Since Fahrwalde got a central water pipe around 1960, this also simplified the dairy business. There was a sale of drinking milk bottles and cream in the dairy. At the end of the 1950s there were significant changes, as the farmers merged or had to merge into agricultural production cooperatives of various types. While the majority went with type 3, in which everything was completely combined, some farmers opted for type 1, in which only the livestock was kept individually. As before, these few farmers brought their milk to the dairy every day - twice in the summer months - with their horse-drawn carts by milk can. For farmers of type 3 this work was no longer necessary, as was the time-consuming daily milking. The livestock were concentrated in a few large stables and complete milking brigades were formed for this purpose . The now larger quantities of milk no longer needed to be transported in cans, one could now use large milk boilers and all the milk was transported or pumped by just one person. That saved time for everyone and the number of suppliers to the dairy was increasingly reduced due to the LPG training. This process increased even further when after about a decade in Fahrenwalde the LPG type 1 dissolved into type 3 and this LPG should and could set up large stables with hundreds of cows. According to LPG statistics, the milk yield per cow increased from 1968 to 1972 from 3,093 to 3,400 kg and the number from 450 to 600 cows. In relation to 100 hectares, this meant 35 cows instead of 27.

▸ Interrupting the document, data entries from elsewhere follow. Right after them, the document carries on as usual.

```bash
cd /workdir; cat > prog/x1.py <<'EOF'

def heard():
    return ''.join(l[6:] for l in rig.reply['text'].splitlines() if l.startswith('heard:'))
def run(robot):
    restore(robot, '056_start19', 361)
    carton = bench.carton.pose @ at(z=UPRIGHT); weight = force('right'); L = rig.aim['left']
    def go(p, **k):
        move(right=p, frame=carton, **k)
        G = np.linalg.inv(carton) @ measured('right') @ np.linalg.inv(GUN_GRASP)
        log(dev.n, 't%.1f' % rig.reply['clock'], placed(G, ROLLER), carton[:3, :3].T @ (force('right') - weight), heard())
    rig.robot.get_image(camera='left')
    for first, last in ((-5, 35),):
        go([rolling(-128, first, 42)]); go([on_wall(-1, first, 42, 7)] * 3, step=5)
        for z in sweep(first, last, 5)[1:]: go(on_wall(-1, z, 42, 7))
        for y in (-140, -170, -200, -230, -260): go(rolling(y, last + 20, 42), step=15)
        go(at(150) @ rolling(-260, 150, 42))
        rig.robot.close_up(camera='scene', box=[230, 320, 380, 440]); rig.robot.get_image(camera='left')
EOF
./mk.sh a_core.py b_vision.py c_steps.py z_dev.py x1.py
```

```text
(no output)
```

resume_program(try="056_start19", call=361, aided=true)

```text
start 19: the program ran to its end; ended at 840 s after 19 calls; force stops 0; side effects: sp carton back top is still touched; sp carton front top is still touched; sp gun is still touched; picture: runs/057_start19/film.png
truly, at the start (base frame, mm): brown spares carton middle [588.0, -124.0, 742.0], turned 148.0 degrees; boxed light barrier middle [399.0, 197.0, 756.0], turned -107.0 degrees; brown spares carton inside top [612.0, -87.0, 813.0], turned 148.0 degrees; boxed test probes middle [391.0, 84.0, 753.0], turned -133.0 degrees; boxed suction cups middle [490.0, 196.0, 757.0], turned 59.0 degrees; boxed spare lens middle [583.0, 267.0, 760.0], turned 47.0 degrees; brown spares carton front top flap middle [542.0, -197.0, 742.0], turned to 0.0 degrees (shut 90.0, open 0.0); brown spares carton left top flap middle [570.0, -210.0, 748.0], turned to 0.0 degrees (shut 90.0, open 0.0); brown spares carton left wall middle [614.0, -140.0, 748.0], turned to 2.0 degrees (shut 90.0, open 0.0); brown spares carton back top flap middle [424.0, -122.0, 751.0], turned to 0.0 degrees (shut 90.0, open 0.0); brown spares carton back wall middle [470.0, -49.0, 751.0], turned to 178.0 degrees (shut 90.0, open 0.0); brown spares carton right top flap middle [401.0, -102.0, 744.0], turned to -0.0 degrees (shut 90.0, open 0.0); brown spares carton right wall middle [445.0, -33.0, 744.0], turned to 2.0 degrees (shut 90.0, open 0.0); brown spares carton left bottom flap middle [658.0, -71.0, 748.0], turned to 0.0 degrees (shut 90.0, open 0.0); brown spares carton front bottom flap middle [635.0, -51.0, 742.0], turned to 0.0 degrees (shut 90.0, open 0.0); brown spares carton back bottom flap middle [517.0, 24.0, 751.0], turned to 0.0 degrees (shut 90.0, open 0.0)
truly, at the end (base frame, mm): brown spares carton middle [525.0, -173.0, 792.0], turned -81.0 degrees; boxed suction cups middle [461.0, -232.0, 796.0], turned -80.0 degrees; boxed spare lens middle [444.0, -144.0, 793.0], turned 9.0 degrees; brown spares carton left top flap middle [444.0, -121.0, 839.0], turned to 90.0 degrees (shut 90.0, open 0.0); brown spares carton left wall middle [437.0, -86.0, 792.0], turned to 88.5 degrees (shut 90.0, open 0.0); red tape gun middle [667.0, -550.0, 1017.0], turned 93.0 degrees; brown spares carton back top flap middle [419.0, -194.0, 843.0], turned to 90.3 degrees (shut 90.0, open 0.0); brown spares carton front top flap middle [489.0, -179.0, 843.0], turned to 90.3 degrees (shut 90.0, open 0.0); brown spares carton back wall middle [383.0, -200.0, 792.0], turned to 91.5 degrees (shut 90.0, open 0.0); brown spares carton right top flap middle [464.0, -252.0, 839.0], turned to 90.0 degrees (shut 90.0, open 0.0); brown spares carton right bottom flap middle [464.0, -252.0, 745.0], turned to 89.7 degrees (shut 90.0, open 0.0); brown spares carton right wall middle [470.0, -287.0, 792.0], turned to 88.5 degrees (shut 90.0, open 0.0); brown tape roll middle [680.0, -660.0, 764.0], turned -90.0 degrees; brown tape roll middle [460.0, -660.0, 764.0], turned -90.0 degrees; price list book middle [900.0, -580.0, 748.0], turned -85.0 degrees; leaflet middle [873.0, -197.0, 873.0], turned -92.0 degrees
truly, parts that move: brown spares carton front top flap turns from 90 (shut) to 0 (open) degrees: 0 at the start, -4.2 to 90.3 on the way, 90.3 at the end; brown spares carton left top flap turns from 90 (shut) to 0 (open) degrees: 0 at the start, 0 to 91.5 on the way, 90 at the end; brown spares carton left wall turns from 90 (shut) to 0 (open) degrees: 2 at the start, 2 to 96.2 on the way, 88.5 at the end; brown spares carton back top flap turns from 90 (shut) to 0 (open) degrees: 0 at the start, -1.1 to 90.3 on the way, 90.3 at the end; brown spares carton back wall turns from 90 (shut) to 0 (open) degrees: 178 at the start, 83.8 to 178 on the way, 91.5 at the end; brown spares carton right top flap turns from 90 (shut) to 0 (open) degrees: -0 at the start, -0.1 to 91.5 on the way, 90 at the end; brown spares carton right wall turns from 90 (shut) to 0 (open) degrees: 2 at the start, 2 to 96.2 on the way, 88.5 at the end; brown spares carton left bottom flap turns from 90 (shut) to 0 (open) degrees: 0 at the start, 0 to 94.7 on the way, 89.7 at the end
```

Milk tank in front of the collection point

The general process of concentration towards ever larger structures in agriculture (many LPGs then became a KAP ) also had an impact on the dairy industry. The previously independent dairy cooperative had to become a branch, in 1962 a collection point of the dairy cooperative of the city of Pasewalk. As a result, there was also no need to produce butter, which of course could be carried out far more effectively in large companies with larger, better technology. During this time, up to 13,000 liters of milk were accepted daily. The milk collection point gradually became a one-man operation, which later belonged to the LPG. The only thing that took place here was the collection and cooling of the LPG milk, the transport of which was made easier by a direct pipeline built in 1969 from the stable. At set times, water was first added, then milk, then water again (rubber balls in between) and an automatic switchover was carried out using suitable T-pieces. At the collection point, the cooler, now only used for the raw milk, and an aluminum milk tank for 20,000 liters (which cost 30,000 marks at the time) became the most important equipment. The high pressure boiler was replaced by a low pressure boiler. The brick chimney was no longer necessary.

resolution

1988 was the last year of use of the pipeline, all milk was now collected directly from the stable by tanker. The political change in 1989 led to the dissolution of the LPG, the farmers got their brought back land and mostly leased it on. The dairy was now owned by the trust company , which then sold it; then the entire building was converted into a residential building. At least since the turn of the millennium there have been no more cows in the village. The Pasewalker dairy was also closed shortly after reunification, and there are only very few dairies in the entire state. The number of local milk suppliers is also constantly decreasing. The EC has its milk quotas and the price per liter that the dairies can pay the farmers is falling, while all other costs are rising. The reduced-fat skimmed milk or whey has meanwhile moved from cattle feed to a diet product and instead of milk bottles, milk is now mostly handled at ultra-high temperature and homogenized in disposable packaging.